« Les législatives du 5 et 12 juin 1988 ne donnent au Président réélu qu’une majorité relative à l’Assemblée. Il doit composer. Il appelle à une ouverture « autour des valeurs permanentes de la démocratie et de la République », et nomme Michel Rocard à Matignon. Le gouvernement formé à l’issue des législatives constitue une alliance entre PS, centre gauche et centre droit, et s’ouvre sur la « société civile ». Des personnalités non partisanes participent à la nouvelle équipe gouvernementale de quarante-neuf membres. Pierre Arpaillange, garde des Sceaux, Roger Fauroux, ministre de l’Industrie et de l’aménagement du territoire, Hubert Curien, ministre de la Recherche et de la Technologie, Alain Decaux, ministre délégué chargé de la Francophonie, Jacques Chérèque, chargé de l’Aménagement du territoire, Olivier Stirn, Léon Schwartzenberg, Théo Braun, Gérard Renon, Brice Lalonde, Roger Bambuck, Thierry de Beaucé, Émile Biasini, Michel Gilibert…

Le secrétariat d’État aux Droits de l’Homme de l’ancien directeur de MSF est, quant à lui, reconverti en un secrétariat d’État chargé de l’action humanitaire et confié à Bernard Kouchner. Tout à fait ambitieux et parfaitement médiatique, l’homme a de nombreux atouts. Le couple qu’il forme avec Christine Ockrent est réputé être aimé des Français et la journaliste proclame et revendique son indépendance vis-à-vis des politiques. Elle saura ainsi mettre ses qualités au service de l’audiovisuel public en ralliant la présentation du 20 heures d’Antenne 2. La reine Christine tiendra l’opinion. Le cofondateur de MSF est le parfait candidat pour le rôle que va lui assigner le Président. Il est dans l’air du temps. Six mois plus tôt, le 7 décembre 1987, l’ONU a adopté deux nouvelles résolutions portant sur l’action humanitaire. La résolution 42/120 reprend les précédentes de 1981, 1982, 1983 et 1985[1], et consacre le nouvel ordre humanitaire international. De même, la 42/121 encourage la coopération internationale dans le domaine humanitaire. De plus, le docteur a sévèrement mis en cause le secrétaire d’État aux Droits de l’Homme au sujet de l’expulsion des Iraniens en janvier 1988. Dans l’article intitulé « le ministère de l’indignation » du 11 janvier, dans Libération, il a demandé la démission de Claude Malhuret. « On ne doit cautionner aucune atteinte aux droits de l’homme au nom de la raison d’État ou de la solidarité gouvernementale » écrivait-il. « On ne peut être dehors et dedans. » Il ajoutait : « Le secrétaire d’État aux Droits de l’Homme ne démissionne pas, Claude Malhuret ne fait pas son travail. » Il l’accusait de s’être fait « une popularité acquise au revers des droits de l’homme ». « L’idéologie des libertés est devenue théologie étatique. Vive la nécessaire séparation des genres », proclamait-il. Après avoir « naïvement » approuvé en son temps la création du secrétariat d’État aux Droits de l’Homme, il en demandait la disparition[2].

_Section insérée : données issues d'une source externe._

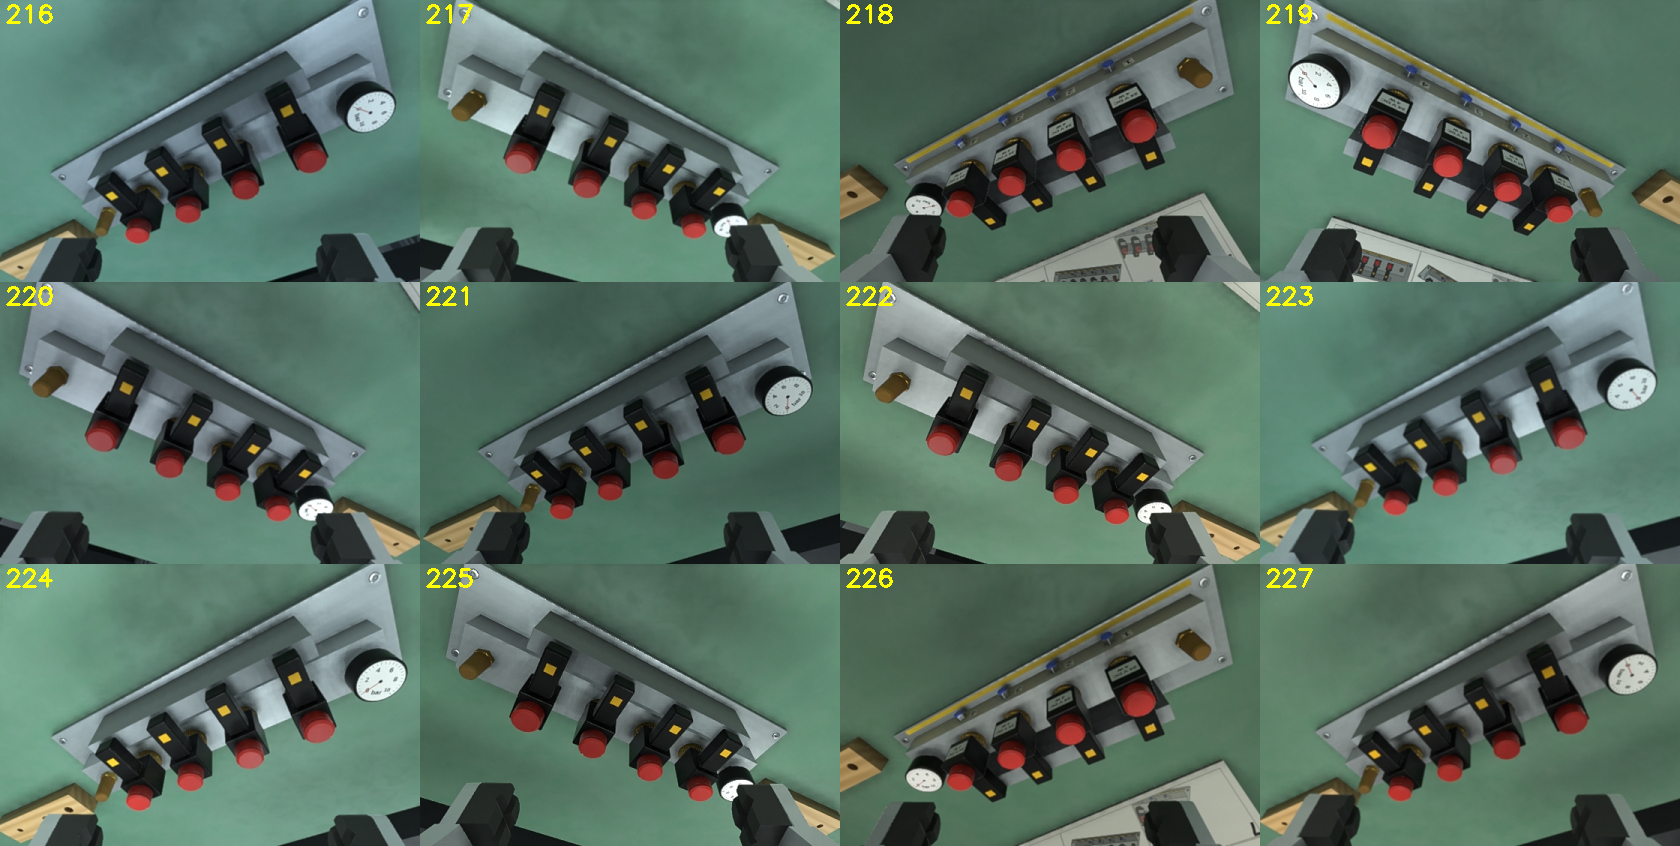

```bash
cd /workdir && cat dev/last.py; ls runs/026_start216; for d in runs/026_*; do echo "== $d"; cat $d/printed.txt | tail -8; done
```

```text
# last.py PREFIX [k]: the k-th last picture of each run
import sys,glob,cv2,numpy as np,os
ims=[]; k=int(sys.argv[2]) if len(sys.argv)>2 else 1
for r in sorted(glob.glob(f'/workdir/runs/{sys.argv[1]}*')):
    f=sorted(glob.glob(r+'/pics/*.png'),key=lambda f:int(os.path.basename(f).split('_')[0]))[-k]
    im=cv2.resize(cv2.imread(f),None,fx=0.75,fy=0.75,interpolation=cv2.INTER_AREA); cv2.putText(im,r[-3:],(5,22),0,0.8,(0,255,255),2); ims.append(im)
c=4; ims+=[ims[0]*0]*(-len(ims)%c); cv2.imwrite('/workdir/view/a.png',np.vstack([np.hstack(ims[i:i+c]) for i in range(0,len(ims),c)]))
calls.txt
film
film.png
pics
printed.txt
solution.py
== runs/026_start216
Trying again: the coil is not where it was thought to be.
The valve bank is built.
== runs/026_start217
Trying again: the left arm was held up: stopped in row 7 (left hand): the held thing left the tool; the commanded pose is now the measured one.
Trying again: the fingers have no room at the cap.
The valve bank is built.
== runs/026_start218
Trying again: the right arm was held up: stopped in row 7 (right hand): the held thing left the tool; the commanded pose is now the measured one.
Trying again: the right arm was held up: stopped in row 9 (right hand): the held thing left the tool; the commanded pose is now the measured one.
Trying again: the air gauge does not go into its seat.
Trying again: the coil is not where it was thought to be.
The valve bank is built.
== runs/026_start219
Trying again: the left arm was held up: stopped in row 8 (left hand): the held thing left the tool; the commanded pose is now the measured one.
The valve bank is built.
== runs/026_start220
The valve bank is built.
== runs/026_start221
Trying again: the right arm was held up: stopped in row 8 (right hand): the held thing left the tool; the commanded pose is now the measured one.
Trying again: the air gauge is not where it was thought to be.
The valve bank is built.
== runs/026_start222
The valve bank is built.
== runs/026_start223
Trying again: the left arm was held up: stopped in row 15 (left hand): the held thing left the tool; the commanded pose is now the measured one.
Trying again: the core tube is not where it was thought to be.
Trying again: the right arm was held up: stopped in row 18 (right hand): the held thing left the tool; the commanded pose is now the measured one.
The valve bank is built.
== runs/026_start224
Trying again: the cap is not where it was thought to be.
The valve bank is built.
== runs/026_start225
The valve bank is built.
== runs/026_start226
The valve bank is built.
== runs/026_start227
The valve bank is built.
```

L’animosité de Bernard Kouchner envers Claude Malhuret a pris naissance en 1979, lorsque les troupes du Nord-Vietnam reprenaient possession du sud en jetant des milliers de réfugiés sur les eaux de la mer de Chine. Kouchner souhaitait une médiatisation spectaculaire et avait lancé l’opération « un bateau pour le Vietnam », en réunissant des fonds pour affréter un navire. « Pas de frontière pour la générosité », disaient les médias. Le comité avait rallié des intellectuels de tous bords, de Jean-Paul Sartre à Raymond Aron. Il était soutenu par des personnalités emblématiques, Michel Foucault, le rabbin Josy Eisenberg, le cardinal François Marty, ainsi que l’écrivain allemand Heinrich Boll ou le chanteur Yves Montand. Des journalistes avaient été embarqués à bord du bateau filmant la tragédie en direct. Au sein de MSF, la surmédiatisation voulue par Kouchner avait entraîné un clivage entre les partisans du tapage médiatique et ceux d’une aide professionnelle, réfléchie et adaptée. Kouchner avait quitté MSF. Puis, en mai 1988, il s’était prononcé en faveur de la réélection de Mitterrand.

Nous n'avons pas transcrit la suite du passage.